The potentials of capital market in Nigeria as a catalyst to economic and industrial development cannot be over emphasized. The capital market as an internal part of a country’s financial system operates at the long end of the system to mobilize resources for long term development and growth. Basically, the capital market accelerates growth by providing ,relatively long term capital - debt and equity finance – for government and corporate sector. Several factors are said to contribute towards economic and industrial development of a country. These factors includes the availability of human (skilled and unskilled labor and material, land ,capital and technology) resources government policy,socio-cultural environment among others.
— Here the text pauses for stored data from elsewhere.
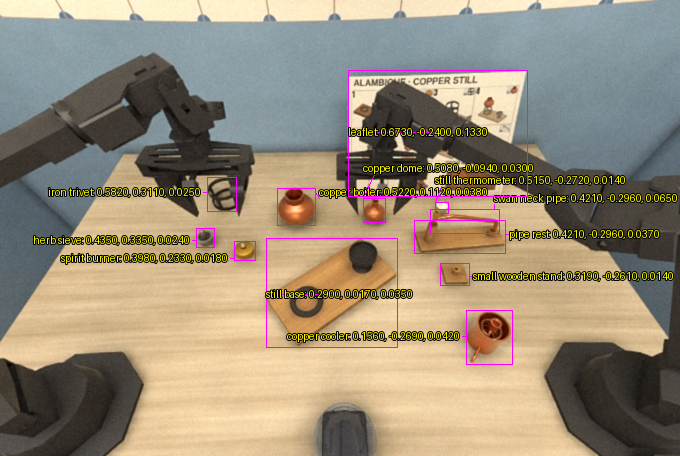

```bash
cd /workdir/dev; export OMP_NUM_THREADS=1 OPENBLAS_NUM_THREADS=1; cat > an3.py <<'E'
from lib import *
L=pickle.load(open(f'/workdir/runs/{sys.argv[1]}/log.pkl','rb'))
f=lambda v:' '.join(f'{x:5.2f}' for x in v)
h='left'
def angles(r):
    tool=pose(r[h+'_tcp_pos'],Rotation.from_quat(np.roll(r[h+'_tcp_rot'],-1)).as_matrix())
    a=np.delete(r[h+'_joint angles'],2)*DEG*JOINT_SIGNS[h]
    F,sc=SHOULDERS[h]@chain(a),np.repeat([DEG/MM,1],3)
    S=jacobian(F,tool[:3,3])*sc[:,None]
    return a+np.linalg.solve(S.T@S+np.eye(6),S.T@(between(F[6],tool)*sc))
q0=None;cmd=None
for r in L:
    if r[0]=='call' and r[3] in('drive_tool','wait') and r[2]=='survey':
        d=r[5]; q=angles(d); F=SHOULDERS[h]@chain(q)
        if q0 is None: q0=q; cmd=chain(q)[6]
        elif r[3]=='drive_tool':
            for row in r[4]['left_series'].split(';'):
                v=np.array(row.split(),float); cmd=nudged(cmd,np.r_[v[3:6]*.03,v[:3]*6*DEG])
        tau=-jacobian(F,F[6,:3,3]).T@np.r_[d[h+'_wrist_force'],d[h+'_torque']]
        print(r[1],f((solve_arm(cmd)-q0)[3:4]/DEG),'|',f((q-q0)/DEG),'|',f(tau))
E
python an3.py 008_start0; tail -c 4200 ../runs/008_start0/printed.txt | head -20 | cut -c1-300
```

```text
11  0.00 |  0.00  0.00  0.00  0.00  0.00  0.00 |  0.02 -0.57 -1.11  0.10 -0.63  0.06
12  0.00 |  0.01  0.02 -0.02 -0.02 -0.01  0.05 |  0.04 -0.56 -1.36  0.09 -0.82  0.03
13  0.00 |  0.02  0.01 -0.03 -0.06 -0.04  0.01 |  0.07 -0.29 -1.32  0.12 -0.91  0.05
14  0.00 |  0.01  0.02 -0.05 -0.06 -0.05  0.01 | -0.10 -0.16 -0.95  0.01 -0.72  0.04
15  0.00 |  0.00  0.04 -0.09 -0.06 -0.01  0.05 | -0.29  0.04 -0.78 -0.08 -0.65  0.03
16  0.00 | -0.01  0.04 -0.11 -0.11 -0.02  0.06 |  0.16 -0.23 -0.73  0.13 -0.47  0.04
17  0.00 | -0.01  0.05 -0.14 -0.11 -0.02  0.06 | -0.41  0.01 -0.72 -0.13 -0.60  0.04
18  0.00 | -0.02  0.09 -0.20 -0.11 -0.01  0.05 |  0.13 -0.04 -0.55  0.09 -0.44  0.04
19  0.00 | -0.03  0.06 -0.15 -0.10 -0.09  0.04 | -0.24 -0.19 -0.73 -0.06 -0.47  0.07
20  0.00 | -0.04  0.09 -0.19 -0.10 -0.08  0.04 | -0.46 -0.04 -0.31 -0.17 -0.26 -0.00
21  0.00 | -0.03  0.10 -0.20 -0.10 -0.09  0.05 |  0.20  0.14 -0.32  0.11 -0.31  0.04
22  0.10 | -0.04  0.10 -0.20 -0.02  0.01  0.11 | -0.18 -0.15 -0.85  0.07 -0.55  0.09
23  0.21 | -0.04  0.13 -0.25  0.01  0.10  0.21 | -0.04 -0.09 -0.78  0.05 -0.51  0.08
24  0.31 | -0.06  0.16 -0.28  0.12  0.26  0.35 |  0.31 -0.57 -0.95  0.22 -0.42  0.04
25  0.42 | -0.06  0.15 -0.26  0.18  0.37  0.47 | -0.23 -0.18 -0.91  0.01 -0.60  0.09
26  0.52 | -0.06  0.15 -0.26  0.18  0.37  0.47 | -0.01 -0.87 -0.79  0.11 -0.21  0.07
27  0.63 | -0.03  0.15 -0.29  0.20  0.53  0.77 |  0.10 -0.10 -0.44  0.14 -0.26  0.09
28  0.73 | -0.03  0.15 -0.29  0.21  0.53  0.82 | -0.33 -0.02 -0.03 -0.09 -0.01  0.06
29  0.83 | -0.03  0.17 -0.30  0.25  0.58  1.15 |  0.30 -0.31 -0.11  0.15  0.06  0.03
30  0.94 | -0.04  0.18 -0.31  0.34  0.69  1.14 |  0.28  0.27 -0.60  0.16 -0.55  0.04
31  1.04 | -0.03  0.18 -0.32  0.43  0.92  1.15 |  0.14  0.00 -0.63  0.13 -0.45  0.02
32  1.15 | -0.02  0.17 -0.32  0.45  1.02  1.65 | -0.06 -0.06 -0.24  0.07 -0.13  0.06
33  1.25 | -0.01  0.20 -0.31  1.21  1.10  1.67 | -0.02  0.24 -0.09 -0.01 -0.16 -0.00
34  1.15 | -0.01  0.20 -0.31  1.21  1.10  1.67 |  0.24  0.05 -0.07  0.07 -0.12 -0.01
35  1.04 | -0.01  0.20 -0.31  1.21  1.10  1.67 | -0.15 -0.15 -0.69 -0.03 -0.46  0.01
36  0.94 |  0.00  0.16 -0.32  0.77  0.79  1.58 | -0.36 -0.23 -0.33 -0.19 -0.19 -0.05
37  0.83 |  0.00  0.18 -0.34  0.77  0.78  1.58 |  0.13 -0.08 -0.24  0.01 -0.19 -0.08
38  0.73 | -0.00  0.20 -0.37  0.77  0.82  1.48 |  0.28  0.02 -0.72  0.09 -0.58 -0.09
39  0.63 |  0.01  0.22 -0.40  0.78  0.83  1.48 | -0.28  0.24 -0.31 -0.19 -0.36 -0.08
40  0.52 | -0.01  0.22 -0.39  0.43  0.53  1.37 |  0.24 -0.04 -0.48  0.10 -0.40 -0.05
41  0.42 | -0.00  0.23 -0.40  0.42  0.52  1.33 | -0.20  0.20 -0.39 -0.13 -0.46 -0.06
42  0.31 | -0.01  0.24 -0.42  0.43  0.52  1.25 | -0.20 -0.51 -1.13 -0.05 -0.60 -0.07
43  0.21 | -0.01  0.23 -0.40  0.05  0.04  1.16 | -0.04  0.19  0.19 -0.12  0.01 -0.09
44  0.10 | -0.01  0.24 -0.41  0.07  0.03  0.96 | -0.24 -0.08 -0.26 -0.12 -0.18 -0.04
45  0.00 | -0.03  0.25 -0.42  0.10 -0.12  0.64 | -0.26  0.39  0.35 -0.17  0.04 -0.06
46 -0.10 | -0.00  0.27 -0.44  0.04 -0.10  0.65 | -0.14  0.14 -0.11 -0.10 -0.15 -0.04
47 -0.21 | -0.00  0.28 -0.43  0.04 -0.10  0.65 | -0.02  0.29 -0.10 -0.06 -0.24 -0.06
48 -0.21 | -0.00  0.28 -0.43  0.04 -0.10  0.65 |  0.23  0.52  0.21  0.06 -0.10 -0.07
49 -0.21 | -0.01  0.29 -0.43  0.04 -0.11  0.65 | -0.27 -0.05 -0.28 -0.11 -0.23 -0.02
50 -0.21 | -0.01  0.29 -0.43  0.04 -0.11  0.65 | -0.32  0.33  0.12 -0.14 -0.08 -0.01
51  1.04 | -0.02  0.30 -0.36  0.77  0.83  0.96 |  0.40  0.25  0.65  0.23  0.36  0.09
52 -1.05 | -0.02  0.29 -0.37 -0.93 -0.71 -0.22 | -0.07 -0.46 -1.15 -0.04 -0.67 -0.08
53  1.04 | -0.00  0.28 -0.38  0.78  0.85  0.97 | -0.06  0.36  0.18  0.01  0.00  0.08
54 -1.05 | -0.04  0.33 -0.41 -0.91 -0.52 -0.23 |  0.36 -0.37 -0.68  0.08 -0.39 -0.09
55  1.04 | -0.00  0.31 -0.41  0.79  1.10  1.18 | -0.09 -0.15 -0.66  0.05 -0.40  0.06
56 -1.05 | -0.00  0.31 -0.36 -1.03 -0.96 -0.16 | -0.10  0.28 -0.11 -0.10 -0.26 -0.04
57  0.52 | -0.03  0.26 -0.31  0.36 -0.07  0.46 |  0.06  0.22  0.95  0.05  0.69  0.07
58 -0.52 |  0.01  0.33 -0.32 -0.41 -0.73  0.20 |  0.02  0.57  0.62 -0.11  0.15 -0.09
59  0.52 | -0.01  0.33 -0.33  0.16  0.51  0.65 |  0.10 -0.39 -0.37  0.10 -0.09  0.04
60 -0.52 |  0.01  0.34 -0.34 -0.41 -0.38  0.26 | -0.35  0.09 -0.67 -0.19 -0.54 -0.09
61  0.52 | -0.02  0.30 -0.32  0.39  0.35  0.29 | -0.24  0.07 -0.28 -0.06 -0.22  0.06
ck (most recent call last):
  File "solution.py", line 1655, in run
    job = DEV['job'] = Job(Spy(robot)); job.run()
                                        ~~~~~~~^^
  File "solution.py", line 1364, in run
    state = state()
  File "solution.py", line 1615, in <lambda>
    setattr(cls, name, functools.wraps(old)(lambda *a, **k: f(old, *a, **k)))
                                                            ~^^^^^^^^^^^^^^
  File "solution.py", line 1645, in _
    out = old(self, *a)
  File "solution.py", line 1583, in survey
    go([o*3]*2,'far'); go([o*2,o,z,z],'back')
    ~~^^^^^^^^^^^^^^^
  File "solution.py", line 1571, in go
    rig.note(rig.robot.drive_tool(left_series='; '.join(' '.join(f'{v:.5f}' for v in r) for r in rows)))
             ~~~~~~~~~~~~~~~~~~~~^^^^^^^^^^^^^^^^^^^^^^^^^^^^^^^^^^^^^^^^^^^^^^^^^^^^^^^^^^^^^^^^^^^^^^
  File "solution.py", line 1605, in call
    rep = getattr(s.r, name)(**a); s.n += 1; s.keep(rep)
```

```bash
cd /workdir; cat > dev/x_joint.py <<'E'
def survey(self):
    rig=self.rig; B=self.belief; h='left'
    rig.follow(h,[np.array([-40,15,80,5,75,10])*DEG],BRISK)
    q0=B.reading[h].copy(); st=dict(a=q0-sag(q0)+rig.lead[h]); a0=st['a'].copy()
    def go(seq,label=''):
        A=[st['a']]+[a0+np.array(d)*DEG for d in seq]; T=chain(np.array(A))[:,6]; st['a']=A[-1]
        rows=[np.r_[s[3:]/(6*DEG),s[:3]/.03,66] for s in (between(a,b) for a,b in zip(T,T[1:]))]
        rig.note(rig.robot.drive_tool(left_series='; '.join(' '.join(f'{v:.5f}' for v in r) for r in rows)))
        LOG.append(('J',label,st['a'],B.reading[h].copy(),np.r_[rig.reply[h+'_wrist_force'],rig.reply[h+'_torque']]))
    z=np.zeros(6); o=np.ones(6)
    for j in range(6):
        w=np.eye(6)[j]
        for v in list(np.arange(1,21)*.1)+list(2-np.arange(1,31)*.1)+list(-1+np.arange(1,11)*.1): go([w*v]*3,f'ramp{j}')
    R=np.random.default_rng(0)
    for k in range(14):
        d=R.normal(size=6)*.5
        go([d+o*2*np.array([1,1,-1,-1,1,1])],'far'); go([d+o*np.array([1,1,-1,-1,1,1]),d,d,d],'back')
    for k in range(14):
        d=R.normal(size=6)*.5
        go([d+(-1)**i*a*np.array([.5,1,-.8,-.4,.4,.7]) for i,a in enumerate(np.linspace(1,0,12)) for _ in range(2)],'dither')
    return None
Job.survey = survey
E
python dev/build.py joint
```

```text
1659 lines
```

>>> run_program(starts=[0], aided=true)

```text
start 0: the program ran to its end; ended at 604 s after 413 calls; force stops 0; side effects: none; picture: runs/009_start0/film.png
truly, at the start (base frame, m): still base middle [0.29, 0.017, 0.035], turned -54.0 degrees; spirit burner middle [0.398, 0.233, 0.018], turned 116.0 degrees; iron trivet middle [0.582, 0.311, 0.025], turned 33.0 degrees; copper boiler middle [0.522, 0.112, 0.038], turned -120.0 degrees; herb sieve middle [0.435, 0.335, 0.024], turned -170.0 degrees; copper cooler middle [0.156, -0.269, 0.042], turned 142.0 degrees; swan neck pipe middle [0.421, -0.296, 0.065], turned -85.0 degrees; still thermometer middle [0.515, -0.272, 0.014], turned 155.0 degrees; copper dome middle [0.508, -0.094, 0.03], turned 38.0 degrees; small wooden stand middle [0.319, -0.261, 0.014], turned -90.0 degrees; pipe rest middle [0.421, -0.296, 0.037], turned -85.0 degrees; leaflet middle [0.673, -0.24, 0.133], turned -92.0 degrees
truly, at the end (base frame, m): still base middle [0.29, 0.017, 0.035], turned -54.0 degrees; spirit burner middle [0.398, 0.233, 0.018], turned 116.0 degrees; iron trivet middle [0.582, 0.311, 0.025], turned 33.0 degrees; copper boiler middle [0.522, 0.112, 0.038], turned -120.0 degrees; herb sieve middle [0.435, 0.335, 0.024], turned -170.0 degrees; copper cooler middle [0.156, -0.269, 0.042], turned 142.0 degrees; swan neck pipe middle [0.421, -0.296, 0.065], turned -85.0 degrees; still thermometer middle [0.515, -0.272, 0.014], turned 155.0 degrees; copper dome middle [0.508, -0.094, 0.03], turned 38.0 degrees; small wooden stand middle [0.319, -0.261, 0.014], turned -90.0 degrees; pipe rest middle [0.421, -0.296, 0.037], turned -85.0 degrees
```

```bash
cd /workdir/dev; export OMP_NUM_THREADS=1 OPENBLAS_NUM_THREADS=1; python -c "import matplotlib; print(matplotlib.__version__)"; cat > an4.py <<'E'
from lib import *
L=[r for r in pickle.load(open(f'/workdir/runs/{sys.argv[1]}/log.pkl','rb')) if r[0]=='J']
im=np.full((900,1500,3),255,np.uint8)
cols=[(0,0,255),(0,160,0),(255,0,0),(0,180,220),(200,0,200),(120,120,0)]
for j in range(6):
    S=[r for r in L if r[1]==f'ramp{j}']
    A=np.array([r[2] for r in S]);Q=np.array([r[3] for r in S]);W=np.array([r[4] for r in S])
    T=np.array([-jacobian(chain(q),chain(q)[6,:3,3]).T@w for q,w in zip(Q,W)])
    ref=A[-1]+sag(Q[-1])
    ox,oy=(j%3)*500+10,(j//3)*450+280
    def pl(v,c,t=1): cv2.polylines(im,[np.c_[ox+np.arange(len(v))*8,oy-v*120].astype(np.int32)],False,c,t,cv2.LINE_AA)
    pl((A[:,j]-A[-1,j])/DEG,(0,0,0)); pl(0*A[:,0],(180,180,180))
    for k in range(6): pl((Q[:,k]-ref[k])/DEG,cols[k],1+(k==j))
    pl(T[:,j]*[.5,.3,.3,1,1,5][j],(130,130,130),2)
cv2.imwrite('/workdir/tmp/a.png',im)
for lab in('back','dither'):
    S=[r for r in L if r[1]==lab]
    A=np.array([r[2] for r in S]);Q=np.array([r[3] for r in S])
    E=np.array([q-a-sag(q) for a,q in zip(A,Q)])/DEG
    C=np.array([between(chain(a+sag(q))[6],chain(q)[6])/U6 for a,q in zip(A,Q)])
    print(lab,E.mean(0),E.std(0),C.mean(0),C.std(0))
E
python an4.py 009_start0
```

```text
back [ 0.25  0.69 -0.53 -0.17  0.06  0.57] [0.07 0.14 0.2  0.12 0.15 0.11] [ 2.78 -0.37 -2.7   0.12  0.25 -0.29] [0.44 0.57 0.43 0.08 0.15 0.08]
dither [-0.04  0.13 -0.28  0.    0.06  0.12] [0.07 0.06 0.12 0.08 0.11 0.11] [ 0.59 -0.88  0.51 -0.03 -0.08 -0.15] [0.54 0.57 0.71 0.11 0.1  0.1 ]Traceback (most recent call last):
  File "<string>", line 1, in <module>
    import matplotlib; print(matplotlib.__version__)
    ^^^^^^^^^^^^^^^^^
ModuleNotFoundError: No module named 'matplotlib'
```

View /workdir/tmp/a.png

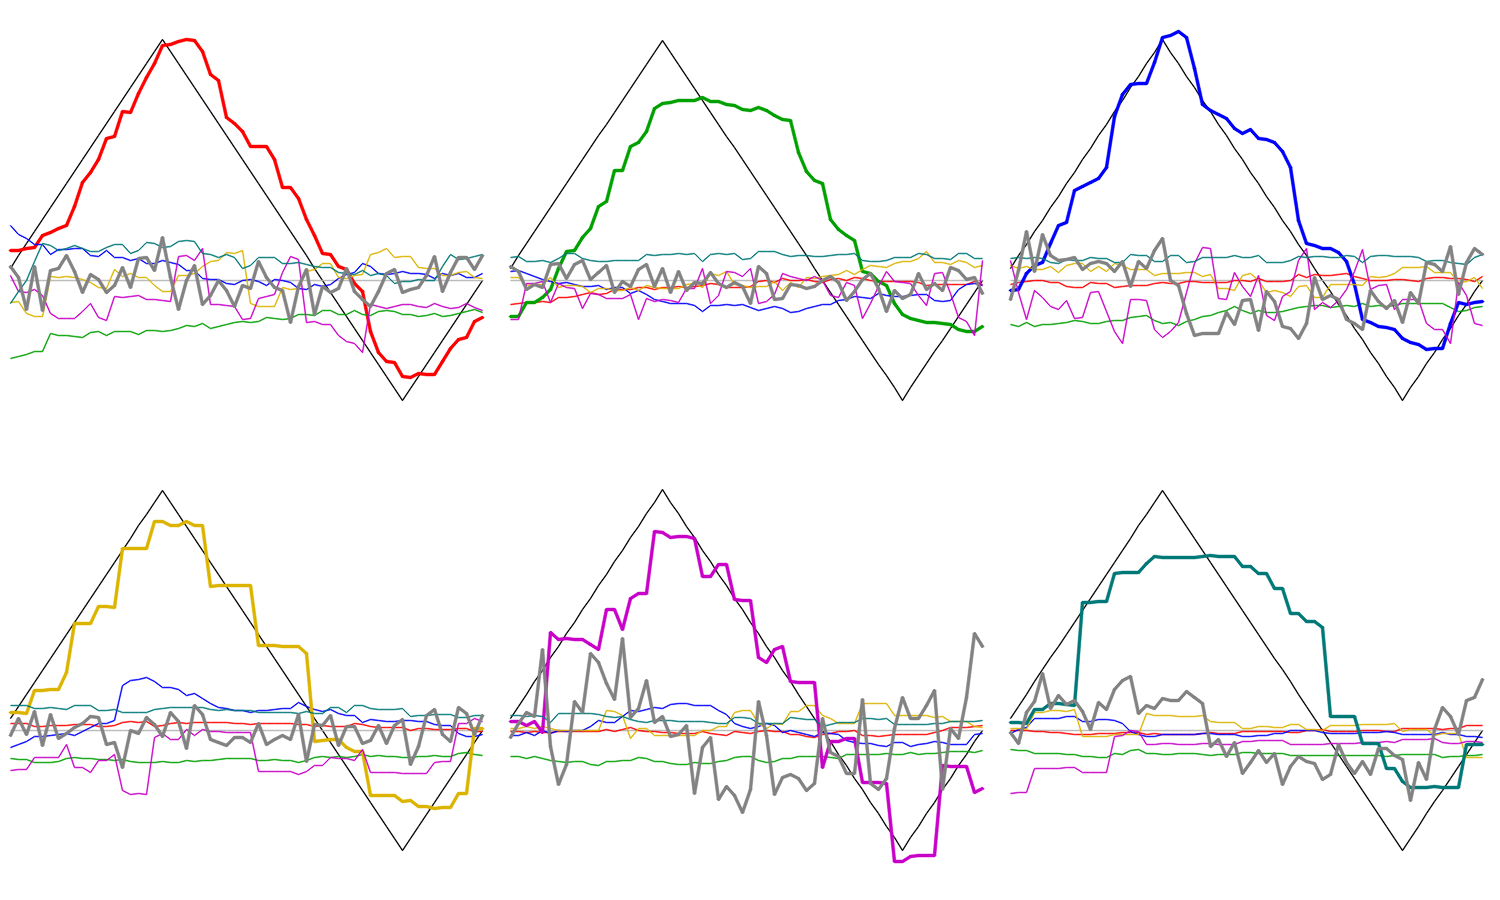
Undoubtedly of all the factors that directly affect economic and industrial development is the existence of an effective capital market which is considered most paramount. This can be attributed to the inter-mediation role played by the capital market by providing the structure for the channeling of funds from the “surplus” unit of the economic – household and other institutional savings – to the “deficit” units,that is the manufacturing sector and other corporate sector for the purpose of accelerated industrial development growth.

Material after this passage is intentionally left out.